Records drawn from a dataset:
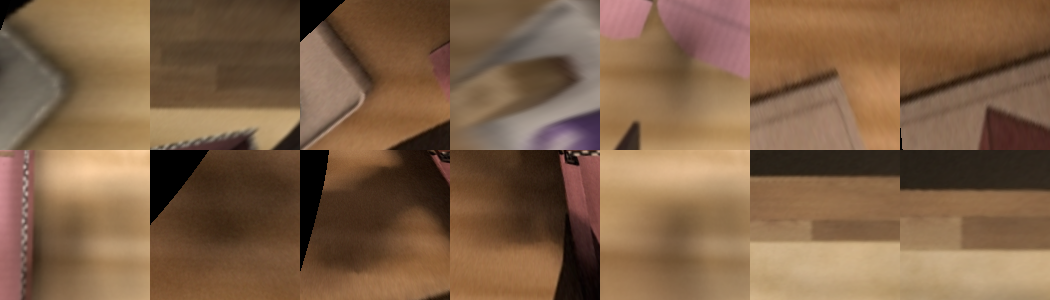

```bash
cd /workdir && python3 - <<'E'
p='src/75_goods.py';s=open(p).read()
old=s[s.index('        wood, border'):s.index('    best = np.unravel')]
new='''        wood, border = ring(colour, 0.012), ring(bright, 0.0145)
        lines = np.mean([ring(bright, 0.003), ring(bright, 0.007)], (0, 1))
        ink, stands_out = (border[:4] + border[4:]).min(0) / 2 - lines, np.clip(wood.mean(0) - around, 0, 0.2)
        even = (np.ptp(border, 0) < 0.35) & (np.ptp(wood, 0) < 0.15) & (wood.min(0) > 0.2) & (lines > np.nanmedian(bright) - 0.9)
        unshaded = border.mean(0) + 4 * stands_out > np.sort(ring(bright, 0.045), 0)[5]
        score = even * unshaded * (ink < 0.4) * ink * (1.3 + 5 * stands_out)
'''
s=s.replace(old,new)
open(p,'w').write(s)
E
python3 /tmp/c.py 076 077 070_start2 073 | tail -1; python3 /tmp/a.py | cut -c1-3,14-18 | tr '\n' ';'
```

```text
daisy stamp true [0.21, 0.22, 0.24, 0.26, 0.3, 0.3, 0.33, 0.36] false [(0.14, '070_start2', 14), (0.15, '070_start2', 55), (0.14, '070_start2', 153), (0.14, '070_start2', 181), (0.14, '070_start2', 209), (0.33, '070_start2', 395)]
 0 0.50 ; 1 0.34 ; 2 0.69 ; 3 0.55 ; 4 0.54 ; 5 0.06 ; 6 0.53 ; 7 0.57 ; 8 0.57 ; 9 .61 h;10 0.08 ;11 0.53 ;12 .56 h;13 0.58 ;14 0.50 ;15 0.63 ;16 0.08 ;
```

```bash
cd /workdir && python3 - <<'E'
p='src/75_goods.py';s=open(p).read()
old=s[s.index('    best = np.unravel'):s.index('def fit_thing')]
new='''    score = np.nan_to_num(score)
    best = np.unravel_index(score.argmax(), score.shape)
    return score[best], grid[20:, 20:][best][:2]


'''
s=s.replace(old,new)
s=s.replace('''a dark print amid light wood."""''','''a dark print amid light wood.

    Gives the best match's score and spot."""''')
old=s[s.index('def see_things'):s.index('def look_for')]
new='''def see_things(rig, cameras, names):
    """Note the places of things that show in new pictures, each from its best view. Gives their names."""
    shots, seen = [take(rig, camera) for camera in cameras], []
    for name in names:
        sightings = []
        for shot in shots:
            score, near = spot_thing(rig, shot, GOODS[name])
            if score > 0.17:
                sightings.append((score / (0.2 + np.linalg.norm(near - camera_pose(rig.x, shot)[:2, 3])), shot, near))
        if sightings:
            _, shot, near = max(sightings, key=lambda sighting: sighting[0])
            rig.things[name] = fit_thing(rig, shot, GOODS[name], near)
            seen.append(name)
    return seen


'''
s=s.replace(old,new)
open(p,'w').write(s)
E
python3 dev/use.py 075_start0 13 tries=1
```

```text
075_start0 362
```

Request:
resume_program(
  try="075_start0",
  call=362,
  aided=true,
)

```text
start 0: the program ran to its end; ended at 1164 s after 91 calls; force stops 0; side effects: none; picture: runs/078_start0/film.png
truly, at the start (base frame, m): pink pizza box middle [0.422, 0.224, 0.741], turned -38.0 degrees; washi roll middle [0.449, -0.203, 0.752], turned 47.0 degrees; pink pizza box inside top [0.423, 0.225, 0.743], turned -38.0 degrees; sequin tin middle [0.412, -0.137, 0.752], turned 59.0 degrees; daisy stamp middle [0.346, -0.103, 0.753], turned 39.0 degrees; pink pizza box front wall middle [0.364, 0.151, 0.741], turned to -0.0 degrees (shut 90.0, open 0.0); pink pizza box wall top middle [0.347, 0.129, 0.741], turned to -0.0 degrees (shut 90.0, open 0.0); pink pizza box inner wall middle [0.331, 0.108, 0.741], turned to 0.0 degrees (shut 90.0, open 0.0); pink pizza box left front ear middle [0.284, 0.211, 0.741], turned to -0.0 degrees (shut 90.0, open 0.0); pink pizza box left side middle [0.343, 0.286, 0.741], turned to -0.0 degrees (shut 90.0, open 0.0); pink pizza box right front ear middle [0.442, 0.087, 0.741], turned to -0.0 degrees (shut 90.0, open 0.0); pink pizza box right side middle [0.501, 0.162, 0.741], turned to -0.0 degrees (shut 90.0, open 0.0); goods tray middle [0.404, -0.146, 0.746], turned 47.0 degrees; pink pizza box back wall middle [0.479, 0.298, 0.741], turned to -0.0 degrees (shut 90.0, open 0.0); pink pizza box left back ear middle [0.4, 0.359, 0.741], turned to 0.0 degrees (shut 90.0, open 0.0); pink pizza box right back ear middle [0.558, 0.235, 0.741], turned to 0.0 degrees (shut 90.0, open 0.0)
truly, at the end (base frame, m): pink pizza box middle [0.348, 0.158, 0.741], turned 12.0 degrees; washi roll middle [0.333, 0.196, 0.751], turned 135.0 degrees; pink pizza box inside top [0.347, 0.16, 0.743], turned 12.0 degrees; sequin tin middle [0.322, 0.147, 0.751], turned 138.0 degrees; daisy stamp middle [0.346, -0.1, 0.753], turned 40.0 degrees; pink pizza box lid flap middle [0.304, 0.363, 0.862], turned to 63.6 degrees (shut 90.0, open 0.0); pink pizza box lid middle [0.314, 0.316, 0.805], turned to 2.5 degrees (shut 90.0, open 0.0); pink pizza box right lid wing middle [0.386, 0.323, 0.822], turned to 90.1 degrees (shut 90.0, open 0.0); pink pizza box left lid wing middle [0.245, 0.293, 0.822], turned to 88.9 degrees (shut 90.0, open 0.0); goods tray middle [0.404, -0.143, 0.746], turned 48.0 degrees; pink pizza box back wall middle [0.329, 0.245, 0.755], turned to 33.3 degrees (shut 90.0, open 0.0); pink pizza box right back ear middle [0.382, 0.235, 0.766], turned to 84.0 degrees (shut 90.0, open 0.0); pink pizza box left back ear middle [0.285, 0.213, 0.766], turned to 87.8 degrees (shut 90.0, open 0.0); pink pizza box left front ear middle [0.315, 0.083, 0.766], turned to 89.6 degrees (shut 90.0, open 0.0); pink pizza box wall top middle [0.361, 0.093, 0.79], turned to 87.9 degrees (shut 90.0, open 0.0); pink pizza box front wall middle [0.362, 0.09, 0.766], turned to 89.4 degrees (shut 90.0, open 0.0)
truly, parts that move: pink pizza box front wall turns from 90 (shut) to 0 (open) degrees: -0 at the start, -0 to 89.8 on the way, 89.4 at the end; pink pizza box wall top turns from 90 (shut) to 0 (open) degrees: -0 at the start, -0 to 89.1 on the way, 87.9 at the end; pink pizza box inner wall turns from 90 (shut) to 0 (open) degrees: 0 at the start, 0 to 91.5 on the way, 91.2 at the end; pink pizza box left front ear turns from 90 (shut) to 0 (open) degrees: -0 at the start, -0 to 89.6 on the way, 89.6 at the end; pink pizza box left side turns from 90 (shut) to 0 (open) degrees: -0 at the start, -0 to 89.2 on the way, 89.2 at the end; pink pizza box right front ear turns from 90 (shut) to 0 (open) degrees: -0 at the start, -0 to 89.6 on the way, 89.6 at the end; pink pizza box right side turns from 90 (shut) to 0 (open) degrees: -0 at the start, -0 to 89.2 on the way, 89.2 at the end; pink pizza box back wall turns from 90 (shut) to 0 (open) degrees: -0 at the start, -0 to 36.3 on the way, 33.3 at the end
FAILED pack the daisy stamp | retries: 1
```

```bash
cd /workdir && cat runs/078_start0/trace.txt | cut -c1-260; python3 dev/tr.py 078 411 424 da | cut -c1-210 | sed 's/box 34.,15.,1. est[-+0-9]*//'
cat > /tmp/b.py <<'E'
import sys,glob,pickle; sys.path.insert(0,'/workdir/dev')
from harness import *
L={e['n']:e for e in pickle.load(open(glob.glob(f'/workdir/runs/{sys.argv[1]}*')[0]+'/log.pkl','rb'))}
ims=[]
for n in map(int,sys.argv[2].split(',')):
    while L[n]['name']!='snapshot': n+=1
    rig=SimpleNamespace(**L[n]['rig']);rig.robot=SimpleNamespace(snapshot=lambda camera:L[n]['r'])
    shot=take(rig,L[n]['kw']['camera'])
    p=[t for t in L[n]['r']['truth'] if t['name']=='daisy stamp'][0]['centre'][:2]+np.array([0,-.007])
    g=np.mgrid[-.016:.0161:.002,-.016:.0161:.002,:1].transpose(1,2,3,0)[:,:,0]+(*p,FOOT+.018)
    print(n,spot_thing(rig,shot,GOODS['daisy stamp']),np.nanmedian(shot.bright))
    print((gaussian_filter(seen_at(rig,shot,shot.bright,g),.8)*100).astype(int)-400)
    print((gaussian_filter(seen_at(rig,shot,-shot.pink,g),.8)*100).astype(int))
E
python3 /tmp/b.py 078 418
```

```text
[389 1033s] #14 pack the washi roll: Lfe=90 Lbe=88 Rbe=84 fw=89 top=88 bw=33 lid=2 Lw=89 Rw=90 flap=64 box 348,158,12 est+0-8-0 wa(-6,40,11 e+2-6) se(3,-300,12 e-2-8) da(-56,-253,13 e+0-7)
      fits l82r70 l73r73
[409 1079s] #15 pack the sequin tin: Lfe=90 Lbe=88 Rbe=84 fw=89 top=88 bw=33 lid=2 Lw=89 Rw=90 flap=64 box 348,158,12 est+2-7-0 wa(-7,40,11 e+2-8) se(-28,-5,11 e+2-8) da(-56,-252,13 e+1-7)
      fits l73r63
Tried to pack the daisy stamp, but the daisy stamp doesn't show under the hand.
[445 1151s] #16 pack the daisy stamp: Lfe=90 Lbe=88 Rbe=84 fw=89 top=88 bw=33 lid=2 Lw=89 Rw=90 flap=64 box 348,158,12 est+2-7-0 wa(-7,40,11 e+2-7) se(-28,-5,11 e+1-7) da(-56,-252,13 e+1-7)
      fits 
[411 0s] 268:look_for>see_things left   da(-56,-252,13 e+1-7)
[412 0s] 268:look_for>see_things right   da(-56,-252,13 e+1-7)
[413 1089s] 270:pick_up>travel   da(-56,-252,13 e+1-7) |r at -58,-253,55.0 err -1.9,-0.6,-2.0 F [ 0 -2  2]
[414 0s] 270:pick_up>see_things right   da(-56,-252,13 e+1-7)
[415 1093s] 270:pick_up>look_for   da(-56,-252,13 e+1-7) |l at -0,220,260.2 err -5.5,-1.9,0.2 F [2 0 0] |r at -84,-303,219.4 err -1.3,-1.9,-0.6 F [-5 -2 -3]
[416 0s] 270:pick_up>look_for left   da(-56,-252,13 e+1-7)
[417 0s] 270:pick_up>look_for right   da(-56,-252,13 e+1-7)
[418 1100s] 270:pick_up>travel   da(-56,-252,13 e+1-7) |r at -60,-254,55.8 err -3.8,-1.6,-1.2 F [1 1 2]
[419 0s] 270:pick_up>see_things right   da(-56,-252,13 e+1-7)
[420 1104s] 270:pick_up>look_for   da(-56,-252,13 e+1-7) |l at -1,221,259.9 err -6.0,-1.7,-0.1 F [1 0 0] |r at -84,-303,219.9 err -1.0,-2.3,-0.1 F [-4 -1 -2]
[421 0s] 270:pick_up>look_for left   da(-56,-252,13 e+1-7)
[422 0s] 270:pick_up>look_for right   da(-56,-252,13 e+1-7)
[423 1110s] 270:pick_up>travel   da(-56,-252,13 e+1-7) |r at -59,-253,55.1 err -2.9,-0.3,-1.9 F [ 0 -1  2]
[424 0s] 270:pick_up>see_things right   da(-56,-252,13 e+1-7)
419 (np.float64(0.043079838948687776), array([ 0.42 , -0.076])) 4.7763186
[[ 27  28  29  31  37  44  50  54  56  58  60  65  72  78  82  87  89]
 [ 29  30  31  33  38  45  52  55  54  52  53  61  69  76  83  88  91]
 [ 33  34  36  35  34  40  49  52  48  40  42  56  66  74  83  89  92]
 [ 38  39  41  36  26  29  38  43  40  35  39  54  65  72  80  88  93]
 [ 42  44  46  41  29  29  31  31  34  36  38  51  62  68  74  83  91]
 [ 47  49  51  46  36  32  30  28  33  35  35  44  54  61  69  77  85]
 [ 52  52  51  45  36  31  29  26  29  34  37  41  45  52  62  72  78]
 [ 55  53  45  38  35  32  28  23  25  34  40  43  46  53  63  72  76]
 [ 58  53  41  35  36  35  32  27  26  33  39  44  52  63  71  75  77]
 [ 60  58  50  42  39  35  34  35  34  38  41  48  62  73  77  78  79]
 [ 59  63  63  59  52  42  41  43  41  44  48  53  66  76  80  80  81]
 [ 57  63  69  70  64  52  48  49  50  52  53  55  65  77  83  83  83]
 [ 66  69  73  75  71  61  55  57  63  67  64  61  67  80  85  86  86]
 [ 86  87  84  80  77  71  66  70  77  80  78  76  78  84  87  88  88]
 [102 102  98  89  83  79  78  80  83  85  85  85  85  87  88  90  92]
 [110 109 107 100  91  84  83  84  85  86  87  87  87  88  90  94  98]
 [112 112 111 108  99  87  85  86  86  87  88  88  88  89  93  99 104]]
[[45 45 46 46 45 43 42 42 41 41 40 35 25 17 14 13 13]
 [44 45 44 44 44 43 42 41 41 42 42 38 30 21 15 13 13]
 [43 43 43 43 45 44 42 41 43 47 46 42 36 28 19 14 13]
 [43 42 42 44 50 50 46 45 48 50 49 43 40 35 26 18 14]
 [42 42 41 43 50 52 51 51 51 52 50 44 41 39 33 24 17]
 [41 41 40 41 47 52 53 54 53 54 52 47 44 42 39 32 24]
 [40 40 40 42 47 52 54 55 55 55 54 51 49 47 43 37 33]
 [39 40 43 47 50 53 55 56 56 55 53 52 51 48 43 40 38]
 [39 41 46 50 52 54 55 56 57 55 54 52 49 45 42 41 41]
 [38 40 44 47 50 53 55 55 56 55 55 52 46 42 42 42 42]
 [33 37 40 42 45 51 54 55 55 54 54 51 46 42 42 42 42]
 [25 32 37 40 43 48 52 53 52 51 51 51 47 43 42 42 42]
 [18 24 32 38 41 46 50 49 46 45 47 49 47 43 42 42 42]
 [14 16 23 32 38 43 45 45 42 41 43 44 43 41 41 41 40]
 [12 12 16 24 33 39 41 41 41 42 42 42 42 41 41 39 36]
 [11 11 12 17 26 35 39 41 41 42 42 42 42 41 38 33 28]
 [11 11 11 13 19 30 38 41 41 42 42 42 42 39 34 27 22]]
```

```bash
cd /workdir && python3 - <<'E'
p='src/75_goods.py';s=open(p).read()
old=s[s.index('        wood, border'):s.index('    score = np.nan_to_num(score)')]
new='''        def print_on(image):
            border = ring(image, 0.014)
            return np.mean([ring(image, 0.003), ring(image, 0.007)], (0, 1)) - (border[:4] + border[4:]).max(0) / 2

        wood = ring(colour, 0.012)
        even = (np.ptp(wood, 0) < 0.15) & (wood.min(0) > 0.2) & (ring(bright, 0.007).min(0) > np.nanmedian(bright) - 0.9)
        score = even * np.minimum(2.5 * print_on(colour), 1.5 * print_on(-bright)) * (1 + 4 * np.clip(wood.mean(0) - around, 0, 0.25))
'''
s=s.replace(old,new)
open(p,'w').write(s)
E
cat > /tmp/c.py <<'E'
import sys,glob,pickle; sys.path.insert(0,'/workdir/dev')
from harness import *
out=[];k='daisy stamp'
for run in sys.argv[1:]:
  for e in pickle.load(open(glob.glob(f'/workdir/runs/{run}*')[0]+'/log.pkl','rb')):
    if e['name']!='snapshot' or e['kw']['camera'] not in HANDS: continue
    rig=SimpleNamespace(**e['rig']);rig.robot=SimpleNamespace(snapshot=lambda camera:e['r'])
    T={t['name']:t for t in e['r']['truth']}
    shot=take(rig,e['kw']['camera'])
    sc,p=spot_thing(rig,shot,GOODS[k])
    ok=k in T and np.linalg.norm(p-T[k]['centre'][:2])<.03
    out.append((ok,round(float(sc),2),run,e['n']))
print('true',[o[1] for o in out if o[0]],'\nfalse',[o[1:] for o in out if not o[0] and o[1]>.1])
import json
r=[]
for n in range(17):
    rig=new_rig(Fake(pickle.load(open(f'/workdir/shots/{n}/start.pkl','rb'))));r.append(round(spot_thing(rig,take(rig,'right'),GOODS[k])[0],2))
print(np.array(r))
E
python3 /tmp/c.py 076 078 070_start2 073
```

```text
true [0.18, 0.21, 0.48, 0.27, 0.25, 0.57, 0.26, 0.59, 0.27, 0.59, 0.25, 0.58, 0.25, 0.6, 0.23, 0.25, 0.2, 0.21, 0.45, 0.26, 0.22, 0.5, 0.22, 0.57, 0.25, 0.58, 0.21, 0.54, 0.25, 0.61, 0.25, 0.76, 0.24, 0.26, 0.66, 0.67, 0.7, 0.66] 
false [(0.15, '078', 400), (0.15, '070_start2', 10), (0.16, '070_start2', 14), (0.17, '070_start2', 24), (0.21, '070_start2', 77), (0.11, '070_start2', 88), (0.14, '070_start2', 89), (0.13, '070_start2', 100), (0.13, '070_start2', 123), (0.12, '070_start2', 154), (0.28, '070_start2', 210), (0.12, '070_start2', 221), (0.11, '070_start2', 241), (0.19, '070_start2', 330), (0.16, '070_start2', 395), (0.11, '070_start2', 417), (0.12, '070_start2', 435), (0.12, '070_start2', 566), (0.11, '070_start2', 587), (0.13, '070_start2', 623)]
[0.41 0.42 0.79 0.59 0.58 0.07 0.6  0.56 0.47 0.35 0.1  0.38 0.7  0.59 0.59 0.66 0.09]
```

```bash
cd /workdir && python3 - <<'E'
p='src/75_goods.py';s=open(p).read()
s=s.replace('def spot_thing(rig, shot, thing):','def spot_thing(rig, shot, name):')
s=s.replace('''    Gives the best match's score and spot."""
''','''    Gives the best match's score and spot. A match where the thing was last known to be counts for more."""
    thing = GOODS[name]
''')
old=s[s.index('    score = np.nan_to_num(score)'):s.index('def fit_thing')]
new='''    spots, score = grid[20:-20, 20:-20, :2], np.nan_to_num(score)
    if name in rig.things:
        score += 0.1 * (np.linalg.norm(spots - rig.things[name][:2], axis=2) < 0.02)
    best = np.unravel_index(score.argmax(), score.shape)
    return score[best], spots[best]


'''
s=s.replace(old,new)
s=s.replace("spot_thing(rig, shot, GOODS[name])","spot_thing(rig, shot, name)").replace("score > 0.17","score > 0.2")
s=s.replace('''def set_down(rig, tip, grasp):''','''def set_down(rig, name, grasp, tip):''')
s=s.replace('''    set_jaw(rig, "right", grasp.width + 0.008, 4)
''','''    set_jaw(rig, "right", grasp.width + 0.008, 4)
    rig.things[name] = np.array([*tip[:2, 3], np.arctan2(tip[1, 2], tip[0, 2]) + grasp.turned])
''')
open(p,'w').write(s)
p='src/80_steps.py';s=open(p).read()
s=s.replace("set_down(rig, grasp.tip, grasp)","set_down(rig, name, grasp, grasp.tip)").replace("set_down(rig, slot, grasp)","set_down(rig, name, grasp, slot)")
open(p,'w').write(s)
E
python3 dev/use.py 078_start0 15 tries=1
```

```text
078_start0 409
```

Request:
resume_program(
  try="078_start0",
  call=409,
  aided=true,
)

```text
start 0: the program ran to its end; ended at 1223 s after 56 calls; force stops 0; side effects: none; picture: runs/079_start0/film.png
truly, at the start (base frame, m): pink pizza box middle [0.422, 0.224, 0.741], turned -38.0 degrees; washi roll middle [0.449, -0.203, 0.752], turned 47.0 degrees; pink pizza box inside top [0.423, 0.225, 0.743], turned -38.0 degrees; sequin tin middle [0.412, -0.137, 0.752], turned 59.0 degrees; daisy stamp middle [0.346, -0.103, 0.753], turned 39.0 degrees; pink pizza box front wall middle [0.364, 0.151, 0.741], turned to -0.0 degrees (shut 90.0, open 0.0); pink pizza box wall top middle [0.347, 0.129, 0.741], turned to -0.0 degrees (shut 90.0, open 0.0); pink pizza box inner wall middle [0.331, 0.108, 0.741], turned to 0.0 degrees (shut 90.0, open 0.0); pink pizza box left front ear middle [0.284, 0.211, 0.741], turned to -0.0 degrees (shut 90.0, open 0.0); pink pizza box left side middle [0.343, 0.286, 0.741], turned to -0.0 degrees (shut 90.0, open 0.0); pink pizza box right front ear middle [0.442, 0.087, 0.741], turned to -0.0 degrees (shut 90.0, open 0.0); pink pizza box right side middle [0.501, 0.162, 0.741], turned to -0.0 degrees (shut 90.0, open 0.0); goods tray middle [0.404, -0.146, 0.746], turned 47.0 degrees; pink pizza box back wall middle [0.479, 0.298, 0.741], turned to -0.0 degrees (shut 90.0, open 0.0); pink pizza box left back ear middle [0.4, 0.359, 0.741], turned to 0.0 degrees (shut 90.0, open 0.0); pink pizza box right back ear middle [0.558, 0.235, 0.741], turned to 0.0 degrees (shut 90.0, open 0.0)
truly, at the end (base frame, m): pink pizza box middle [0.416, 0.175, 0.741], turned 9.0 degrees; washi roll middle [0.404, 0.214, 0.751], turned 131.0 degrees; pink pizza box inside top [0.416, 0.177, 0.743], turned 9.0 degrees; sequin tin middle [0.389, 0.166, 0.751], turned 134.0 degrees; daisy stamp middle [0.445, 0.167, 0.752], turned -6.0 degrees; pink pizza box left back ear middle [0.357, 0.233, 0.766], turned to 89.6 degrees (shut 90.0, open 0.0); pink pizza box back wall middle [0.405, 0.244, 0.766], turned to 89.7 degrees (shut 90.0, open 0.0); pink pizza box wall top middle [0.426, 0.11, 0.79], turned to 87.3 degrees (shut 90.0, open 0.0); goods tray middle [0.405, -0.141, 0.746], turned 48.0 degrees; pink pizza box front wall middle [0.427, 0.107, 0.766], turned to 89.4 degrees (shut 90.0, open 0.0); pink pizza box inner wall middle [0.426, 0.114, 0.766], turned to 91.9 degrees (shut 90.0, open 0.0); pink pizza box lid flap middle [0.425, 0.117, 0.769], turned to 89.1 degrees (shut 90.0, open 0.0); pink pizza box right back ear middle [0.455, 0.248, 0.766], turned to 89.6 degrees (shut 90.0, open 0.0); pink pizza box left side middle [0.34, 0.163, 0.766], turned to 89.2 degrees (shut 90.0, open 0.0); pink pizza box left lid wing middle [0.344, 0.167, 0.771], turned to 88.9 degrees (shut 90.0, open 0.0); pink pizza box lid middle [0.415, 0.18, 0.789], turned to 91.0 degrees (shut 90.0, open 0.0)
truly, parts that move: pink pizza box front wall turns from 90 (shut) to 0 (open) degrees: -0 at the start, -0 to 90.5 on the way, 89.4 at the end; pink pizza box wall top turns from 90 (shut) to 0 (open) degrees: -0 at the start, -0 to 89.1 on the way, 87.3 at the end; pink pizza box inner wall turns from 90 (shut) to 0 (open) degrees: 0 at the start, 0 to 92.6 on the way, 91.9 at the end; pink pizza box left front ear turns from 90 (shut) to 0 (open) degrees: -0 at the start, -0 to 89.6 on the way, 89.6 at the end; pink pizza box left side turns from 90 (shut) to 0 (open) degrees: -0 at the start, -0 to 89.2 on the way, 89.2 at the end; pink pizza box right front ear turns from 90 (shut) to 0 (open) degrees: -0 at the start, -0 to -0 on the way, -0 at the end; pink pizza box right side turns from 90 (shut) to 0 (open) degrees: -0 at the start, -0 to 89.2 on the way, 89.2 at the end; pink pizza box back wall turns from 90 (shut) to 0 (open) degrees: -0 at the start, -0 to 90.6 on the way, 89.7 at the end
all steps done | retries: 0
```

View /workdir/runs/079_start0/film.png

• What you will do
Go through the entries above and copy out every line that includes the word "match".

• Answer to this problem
    Gives the best match's score and spot."""''')
s=s.replace('''    Gives the best match's score and spot."""
''','''    Gives the best match's score and spot. A match where the thing was last known to be counts for more."""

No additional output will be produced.